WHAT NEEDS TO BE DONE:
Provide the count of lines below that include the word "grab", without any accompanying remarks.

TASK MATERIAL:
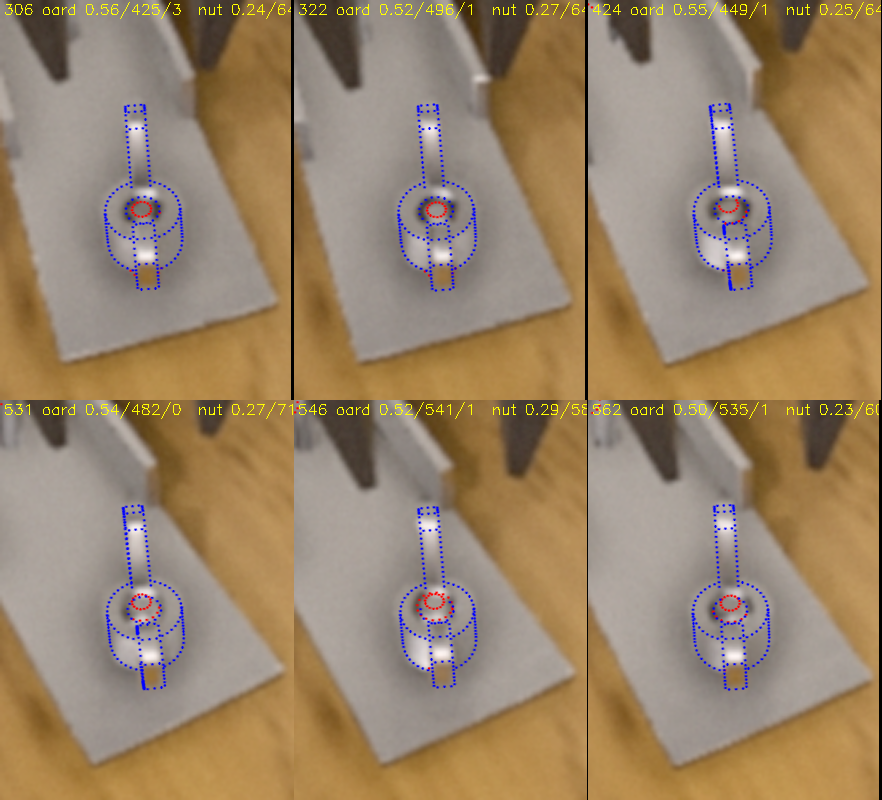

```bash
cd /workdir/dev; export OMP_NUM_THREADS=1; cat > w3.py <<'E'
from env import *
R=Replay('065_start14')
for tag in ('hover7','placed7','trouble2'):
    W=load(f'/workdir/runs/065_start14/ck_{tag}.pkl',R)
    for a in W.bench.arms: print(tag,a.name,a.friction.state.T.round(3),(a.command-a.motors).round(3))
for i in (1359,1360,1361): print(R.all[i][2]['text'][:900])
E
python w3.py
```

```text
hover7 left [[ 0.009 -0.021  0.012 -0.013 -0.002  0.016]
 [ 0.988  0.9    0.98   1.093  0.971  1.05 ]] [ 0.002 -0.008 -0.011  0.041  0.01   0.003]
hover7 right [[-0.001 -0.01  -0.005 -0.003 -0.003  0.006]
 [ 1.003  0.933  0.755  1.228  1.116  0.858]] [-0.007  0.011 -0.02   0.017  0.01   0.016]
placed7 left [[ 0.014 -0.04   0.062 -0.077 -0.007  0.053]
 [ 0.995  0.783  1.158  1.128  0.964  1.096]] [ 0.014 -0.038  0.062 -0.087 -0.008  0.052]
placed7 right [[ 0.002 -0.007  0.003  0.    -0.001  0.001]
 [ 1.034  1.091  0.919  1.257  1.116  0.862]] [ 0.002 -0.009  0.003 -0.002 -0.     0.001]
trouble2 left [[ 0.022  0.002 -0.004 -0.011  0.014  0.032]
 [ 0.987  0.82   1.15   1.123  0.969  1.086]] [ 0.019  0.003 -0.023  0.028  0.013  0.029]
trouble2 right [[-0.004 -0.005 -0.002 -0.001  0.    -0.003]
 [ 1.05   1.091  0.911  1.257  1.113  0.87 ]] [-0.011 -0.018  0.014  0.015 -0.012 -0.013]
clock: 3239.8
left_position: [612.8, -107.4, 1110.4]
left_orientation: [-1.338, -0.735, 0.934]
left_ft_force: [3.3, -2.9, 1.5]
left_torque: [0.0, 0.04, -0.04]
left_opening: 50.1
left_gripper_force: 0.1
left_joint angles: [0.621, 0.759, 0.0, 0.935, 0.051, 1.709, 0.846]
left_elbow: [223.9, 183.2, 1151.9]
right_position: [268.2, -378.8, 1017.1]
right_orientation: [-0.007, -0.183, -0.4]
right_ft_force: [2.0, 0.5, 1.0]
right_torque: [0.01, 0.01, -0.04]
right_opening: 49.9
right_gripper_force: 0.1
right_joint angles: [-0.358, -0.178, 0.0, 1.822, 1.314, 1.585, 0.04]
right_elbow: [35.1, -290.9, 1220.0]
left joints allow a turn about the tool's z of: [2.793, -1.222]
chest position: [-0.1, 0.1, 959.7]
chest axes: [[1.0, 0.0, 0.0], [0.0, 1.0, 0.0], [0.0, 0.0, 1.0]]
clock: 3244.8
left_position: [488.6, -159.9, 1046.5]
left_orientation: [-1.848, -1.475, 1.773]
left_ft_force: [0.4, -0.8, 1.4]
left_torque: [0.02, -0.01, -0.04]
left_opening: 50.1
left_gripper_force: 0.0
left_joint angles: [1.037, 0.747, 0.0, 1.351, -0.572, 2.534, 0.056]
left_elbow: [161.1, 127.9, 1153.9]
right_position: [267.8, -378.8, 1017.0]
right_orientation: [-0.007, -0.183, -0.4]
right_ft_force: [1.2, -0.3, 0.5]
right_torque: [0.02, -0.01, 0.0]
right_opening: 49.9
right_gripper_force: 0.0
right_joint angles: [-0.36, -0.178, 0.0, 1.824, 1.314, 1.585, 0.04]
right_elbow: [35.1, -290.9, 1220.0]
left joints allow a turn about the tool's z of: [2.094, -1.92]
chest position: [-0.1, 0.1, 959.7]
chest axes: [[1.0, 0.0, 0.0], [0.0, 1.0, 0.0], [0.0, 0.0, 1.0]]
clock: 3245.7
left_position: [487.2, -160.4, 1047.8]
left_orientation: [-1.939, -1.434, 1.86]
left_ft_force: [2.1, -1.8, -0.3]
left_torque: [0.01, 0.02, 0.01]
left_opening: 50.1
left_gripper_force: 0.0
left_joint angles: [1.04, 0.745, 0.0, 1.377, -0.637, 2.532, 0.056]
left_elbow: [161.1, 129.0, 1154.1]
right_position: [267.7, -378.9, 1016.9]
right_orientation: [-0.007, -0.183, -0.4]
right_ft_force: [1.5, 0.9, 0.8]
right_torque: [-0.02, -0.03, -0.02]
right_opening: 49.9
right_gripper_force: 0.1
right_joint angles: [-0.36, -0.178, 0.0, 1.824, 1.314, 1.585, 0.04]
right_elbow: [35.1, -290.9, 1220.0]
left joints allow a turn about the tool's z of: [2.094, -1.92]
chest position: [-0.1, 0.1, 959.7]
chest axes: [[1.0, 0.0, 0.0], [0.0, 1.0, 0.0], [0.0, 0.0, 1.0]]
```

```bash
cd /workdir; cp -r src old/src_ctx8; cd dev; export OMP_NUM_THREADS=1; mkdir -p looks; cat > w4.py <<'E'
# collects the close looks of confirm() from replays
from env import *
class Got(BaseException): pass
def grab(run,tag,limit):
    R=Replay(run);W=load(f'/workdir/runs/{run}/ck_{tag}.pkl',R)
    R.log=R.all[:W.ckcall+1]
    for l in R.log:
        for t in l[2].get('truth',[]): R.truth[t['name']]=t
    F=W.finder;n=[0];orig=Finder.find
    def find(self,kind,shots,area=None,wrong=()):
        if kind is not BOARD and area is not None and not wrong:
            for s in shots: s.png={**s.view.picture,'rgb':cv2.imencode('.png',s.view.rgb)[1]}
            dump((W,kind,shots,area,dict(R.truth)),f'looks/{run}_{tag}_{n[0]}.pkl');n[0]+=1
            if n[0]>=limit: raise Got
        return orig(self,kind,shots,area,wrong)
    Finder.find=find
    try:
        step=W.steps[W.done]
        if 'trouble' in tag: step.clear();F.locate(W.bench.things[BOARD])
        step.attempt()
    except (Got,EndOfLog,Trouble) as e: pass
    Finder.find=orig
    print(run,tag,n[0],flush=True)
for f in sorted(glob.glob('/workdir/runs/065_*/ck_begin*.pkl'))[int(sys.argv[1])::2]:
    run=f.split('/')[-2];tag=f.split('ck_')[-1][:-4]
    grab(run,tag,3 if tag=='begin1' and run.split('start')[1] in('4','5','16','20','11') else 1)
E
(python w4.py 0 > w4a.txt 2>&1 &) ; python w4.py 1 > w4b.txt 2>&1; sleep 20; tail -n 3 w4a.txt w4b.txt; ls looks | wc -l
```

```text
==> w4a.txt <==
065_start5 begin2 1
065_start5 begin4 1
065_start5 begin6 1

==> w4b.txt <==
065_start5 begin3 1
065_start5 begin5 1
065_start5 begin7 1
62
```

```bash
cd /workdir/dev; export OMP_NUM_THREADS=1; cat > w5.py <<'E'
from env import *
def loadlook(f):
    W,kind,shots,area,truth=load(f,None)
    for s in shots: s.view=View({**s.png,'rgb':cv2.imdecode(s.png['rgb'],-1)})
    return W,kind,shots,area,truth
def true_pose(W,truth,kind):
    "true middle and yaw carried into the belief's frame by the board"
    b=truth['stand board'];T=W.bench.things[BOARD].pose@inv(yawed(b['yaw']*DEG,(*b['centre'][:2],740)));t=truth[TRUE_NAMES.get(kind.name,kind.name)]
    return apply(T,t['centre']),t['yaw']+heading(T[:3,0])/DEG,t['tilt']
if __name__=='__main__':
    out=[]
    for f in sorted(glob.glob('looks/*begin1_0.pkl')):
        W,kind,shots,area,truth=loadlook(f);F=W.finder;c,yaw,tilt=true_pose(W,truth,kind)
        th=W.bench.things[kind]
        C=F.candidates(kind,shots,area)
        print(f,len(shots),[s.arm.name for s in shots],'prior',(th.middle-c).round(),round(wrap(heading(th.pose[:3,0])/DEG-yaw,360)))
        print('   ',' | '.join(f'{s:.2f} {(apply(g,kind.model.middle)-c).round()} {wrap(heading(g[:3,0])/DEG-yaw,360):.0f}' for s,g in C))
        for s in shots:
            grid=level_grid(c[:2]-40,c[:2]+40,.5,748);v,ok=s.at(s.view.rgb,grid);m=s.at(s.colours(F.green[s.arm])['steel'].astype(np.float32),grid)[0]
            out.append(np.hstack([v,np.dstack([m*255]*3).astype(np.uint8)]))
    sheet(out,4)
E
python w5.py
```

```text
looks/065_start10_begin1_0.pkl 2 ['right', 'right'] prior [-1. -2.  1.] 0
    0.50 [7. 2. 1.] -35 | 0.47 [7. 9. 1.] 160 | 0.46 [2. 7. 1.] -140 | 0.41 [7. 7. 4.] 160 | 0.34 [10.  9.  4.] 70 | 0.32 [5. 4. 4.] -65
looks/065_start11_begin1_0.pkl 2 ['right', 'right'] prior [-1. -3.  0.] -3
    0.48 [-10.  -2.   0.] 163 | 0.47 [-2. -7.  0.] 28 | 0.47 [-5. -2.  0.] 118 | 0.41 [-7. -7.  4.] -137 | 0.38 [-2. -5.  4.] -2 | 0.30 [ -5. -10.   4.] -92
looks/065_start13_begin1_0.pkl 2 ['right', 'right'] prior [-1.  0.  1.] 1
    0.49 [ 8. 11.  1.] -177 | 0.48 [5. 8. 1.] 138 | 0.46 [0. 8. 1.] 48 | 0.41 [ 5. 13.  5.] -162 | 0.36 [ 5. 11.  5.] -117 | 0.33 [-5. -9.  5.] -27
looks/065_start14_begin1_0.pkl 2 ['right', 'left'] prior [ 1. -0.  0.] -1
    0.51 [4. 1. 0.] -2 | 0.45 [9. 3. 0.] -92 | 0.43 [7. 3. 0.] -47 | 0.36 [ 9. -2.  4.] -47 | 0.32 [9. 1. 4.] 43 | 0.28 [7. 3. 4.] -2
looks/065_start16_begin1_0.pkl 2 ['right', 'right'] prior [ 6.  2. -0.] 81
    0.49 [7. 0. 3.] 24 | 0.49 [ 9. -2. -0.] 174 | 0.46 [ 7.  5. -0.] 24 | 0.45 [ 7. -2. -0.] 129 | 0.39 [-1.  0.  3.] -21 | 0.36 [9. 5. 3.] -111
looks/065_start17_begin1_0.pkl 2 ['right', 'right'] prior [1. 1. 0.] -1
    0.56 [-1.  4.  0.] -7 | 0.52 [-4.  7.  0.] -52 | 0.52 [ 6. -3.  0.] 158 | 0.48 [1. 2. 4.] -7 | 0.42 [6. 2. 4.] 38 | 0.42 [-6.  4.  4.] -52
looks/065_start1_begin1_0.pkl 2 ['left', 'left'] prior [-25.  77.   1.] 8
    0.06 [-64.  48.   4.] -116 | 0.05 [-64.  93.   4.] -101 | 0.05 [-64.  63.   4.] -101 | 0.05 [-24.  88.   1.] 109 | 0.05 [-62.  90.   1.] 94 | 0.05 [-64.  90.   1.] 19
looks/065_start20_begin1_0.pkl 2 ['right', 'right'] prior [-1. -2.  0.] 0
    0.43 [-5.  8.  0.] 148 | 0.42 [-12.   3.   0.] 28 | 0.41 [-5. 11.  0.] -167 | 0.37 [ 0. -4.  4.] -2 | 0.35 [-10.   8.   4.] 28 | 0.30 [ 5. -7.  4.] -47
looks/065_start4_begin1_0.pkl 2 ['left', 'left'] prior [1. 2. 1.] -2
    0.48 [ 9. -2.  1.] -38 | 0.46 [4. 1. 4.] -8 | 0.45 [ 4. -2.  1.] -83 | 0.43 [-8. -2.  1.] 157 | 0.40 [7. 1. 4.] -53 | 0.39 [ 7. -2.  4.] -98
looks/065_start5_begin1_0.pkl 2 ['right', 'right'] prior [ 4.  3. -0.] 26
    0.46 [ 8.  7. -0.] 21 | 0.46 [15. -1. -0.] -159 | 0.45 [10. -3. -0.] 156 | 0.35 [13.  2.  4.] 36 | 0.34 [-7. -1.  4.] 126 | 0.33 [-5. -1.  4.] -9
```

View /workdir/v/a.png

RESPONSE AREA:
2